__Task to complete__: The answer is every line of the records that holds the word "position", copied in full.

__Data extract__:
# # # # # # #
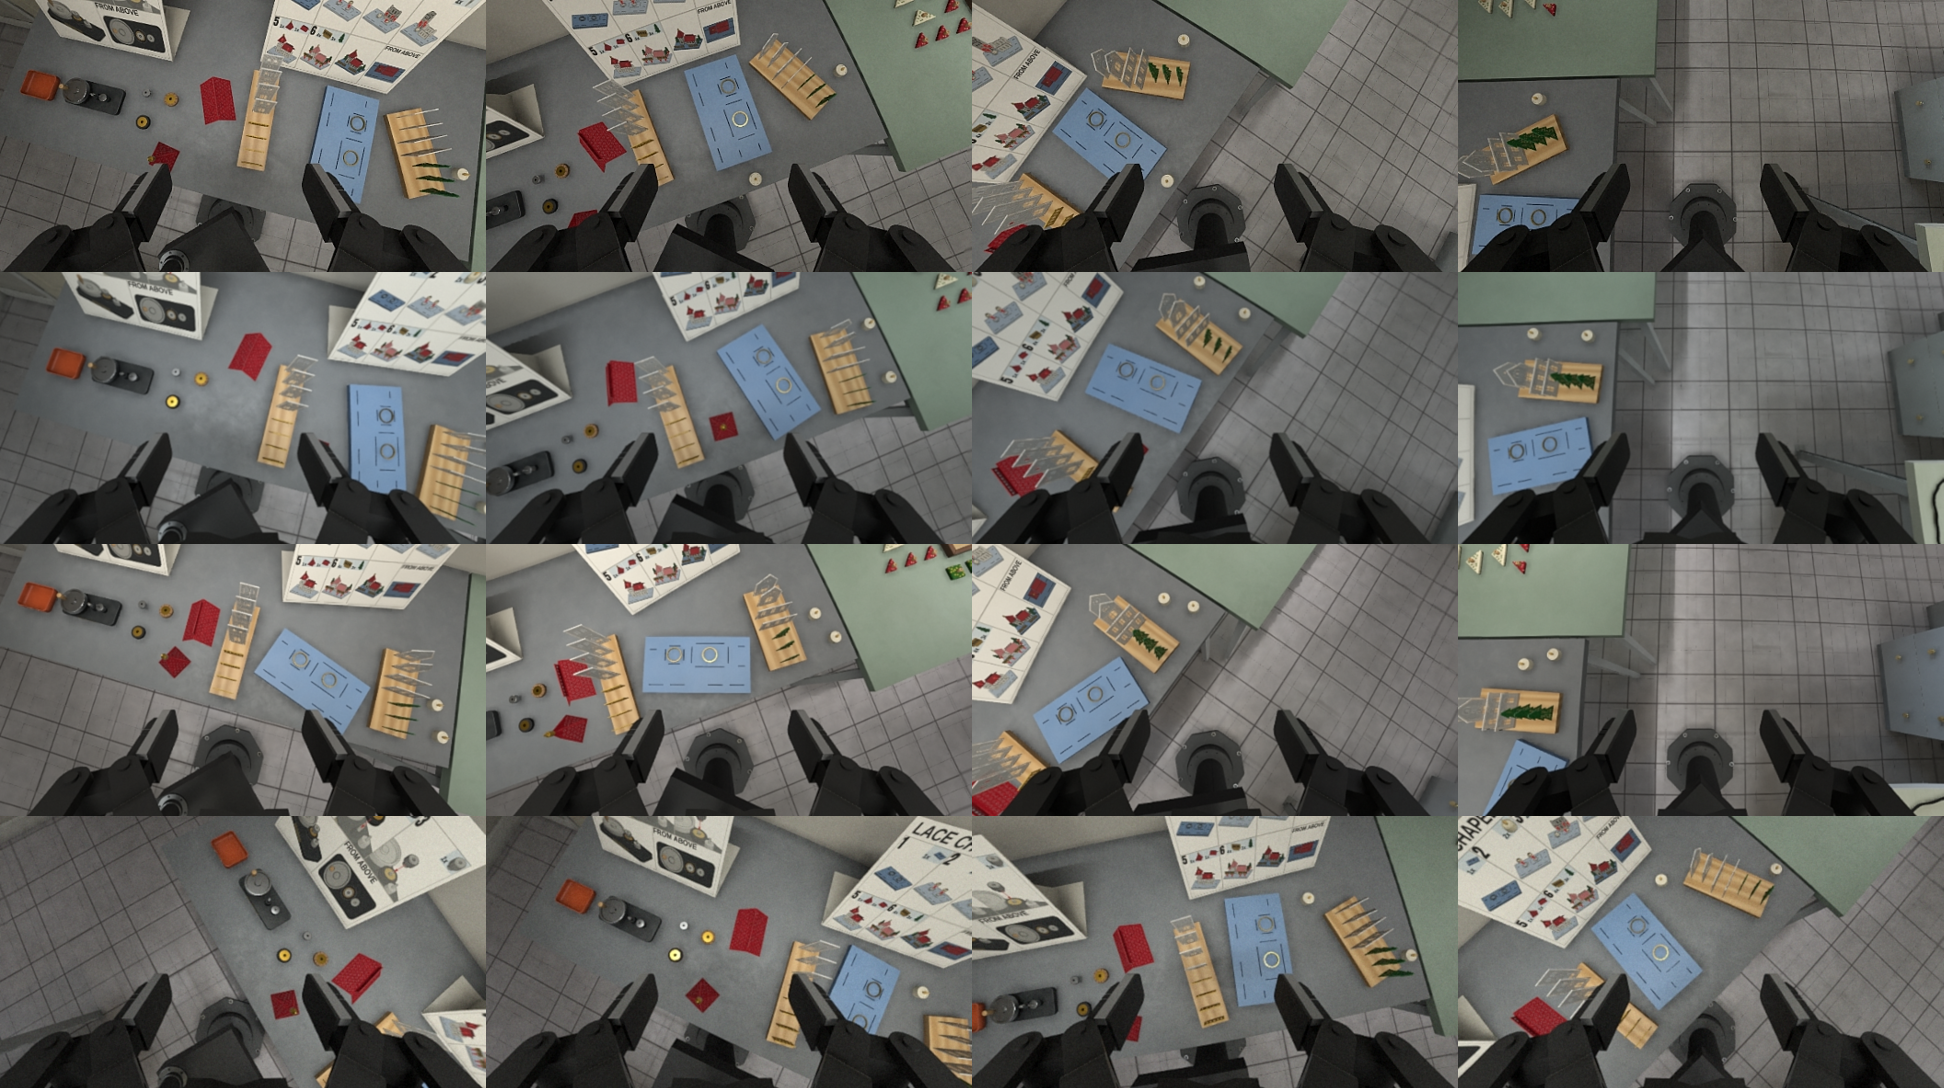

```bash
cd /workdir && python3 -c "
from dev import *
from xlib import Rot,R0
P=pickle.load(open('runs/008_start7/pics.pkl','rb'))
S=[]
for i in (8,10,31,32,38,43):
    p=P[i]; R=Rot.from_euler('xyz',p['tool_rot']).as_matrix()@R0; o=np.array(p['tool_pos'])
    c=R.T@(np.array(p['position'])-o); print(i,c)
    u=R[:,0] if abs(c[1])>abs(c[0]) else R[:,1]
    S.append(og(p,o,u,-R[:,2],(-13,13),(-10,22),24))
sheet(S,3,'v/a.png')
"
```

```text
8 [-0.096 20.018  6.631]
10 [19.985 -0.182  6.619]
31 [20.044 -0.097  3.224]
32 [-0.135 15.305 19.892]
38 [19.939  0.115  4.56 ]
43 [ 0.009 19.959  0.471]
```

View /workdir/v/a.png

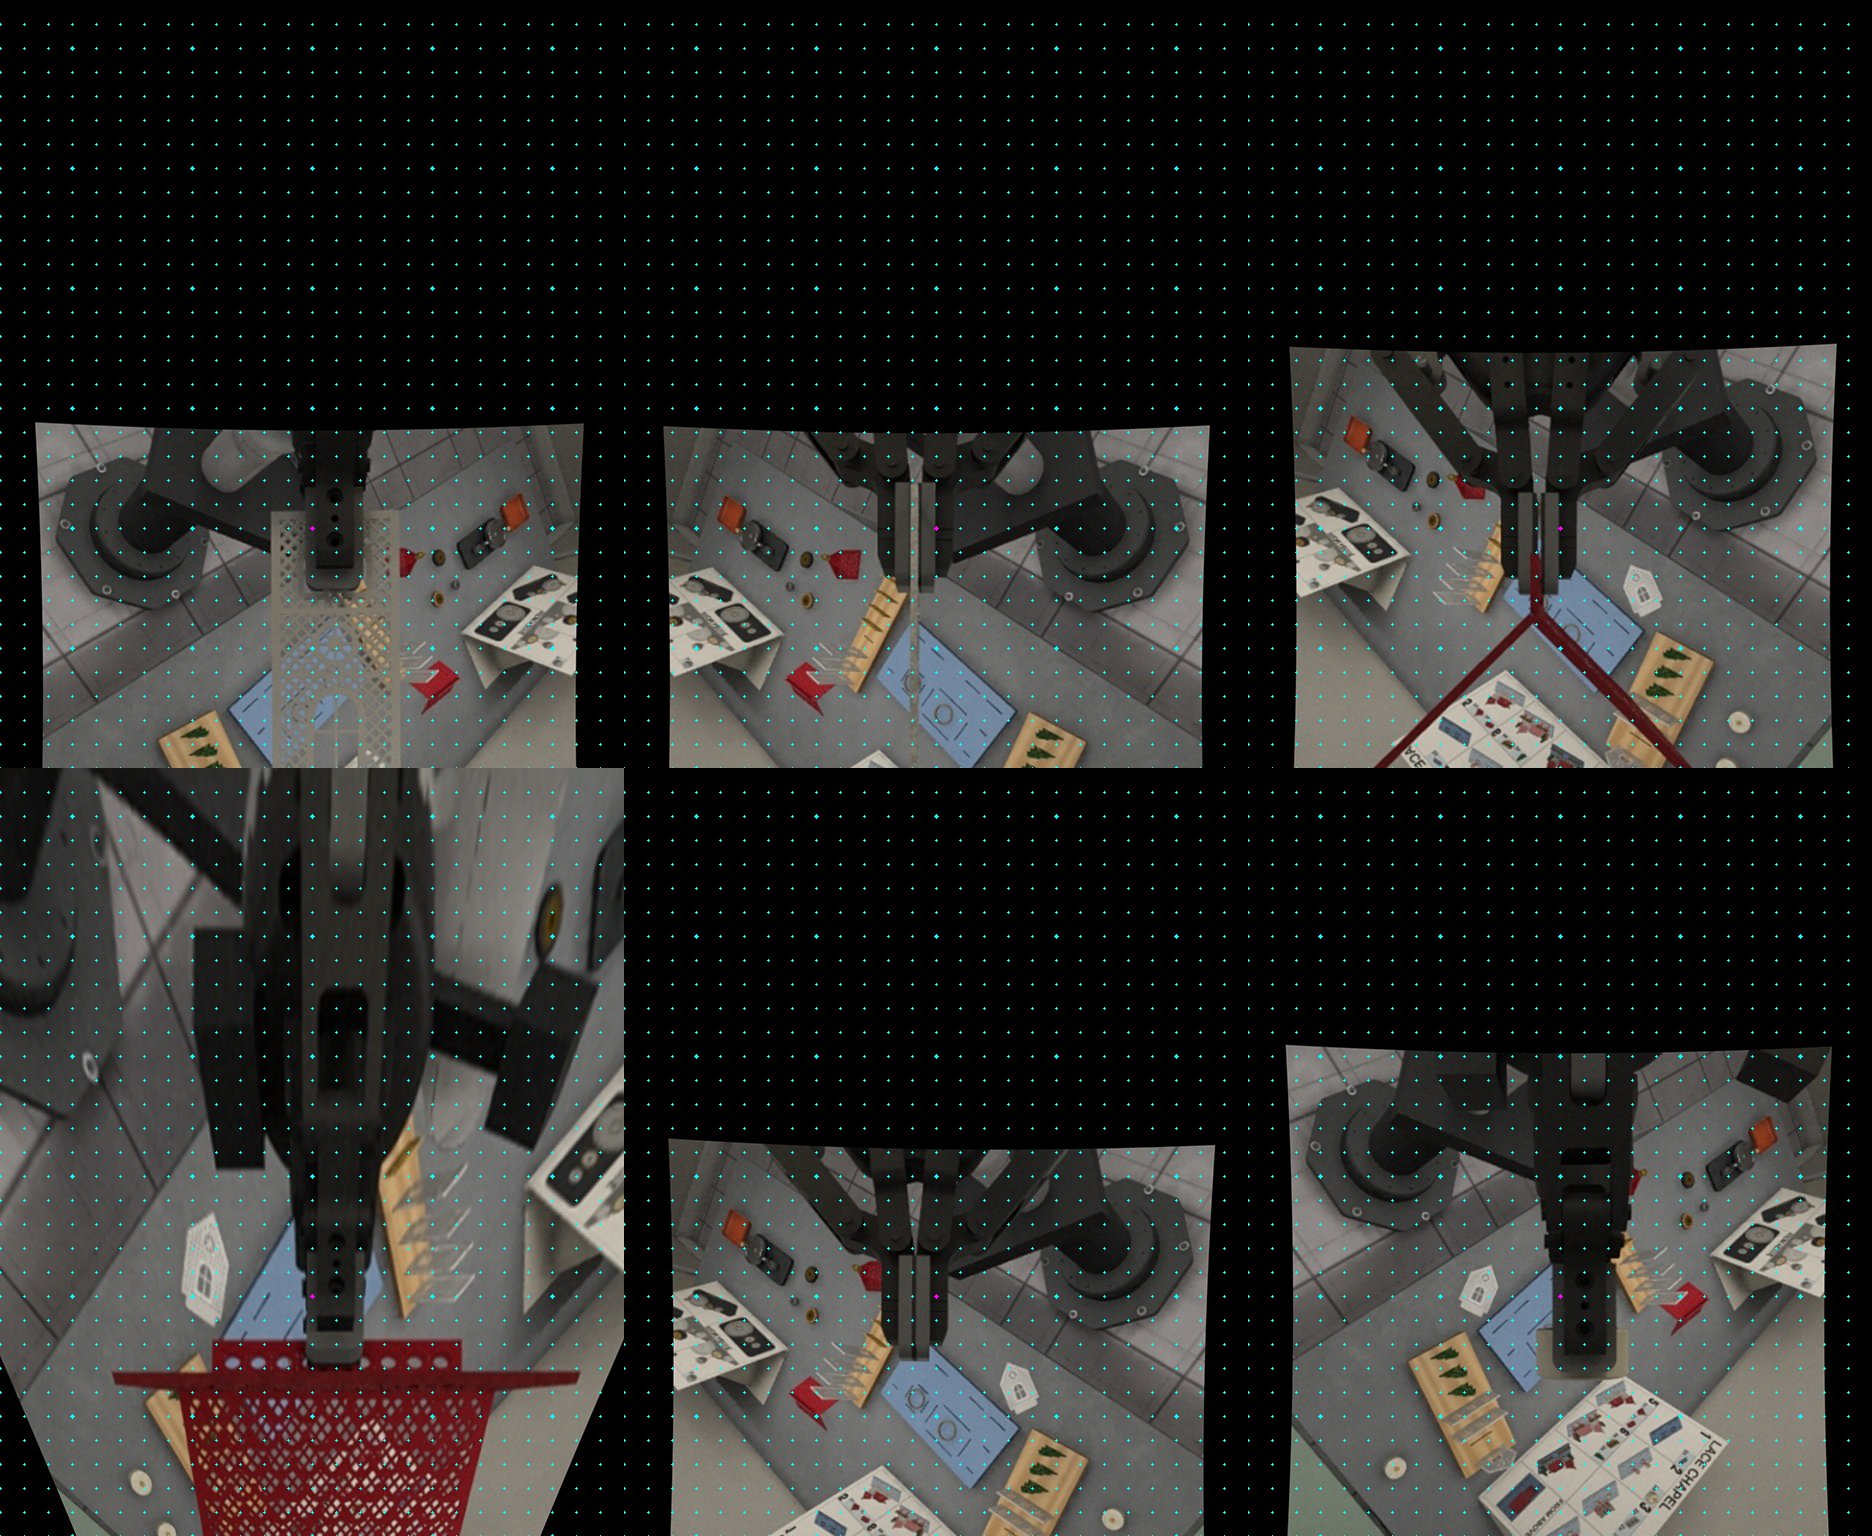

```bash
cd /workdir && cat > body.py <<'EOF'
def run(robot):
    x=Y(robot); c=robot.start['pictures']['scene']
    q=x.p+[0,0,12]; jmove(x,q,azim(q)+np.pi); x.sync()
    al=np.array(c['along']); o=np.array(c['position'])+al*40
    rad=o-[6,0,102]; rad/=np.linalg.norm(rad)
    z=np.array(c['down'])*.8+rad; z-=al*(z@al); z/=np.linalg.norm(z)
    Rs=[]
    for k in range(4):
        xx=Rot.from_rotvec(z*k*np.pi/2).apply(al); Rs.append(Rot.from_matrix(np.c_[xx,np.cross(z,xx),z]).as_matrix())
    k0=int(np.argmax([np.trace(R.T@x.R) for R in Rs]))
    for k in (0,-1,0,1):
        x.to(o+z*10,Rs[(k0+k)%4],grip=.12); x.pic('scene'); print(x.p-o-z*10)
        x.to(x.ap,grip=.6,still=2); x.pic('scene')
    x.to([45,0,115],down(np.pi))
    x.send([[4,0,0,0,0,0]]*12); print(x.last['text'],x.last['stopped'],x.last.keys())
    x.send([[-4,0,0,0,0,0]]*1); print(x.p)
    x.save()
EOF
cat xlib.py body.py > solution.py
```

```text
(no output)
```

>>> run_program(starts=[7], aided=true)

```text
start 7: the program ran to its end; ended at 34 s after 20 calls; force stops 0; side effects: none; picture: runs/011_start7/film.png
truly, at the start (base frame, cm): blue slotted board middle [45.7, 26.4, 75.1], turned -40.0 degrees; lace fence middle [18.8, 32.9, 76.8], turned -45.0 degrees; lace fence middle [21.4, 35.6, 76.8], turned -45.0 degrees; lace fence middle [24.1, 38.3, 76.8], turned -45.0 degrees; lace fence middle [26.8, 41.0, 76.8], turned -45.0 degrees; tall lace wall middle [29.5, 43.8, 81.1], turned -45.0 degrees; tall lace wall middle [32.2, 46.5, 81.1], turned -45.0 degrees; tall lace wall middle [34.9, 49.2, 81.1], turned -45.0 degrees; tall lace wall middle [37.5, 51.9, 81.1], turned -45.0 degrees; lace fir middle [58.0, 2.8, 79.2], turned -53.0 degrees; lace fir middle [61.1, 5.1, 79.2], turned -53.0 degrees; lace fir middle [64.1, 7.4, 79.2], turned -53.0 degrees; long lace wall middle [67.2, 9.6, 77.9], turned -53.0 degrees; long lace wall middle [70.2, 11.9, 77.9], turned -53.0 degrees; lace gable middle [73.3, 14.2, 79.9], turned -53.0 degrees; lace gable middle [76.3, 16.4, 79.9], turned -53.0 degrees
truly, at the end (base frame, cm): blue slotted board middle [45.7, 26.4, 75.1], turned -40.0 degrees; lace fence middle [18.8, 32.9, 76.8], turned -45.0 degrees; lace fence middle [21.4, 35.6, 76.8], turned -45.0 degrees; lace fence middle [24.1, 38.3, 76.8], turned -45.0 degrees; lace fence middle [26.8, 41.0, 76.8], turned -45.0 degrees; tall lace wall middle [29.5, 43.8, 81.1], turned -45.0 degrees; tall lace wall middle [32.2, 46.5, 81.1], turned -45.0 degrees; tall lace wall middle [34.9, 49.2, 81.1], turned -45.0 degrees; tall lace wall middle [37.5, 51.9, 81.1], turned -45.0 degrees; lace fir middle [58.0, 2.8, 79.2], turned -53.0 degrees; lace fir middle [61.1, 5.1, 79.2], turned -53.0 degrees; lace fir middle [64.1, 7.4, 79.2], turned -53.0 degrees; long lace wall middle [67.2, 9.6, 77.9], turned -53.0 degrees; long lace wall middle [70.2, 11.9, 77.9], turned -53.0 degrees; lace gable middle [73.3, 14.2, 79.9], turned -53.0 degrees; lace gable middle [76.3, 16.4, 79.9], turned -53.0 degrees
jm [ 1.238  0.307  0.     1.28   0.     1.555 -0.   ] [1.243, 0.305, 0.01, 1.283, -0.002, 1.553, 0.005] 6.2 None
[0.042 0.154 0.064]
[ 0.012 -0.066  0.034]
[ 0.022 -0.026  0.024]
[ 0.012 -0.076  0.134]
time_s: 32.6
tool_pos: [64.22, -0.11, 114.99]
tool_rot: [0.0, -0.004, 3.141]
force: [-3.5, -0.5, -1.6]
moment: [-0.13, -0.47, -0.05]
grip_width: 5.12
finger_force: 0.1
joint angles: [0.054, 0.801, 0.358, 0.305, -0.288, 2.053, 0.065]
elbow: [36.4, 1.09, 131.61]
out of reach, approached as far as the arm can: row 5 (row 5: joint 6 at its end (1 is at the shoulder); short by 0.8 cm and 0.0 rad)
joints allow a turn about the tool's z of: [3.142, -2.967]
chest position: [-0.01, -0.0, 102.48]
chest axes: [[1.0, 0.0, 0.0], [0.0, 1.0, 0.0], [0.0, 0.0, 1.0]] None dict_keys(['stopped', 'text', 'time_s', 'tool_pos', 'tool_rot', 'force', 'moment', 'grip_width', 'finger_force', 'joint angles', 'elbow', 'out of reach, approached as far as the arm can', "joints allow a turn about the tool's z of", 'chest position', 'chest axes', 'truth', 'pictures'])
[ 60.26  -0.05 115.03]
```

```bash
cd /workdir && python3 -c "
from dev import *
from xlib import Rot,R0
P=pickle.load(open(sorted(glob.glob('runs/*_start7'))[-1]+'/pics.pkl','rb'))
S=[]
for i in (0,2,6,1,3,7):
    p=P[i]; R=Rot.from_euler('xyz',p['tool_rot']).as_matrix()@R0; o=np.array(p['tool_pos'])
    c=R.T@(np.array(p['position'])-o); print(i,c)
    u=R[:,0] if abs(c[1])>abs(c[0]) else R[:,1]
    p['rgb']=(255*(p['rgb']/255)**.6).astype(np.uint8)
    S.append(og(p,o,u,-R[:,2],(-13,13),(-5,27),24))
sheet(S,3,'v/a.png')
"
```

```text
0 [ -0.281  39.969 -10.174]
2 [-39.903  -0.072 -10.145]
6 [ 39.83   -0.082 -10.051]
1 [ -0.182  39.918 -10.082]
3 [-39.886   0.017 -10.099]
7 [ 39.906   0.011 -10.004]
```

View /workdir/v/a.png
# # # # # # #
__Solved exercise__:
    c=R.T@(np.array(p['position'])-o); print(i,c)
    al=np.array(c['along']); o=np.array(c['position'])+al*40
chest position: [-0.01, -0.0, 102.48]
chest axes: [[1.0, 0.0, 0.0], [0.0, 1.0, 0.0], [0.0, 0.0, 1.0]] None dict_keys(['stopped', 'text', 'time_s', 'tool_pos', 'tool_rot', 'force', 'moment', 'grip_width', 'finger_force', 'joint angles', 'elbow', 'out of reach, approached as far as the arm can', "joints allow a turn about the tool's z of", 'chest position', 'chest axes', 'truth', 'pictures'])
    c=R.T@(np.array(p['position'])-o); print(i,c)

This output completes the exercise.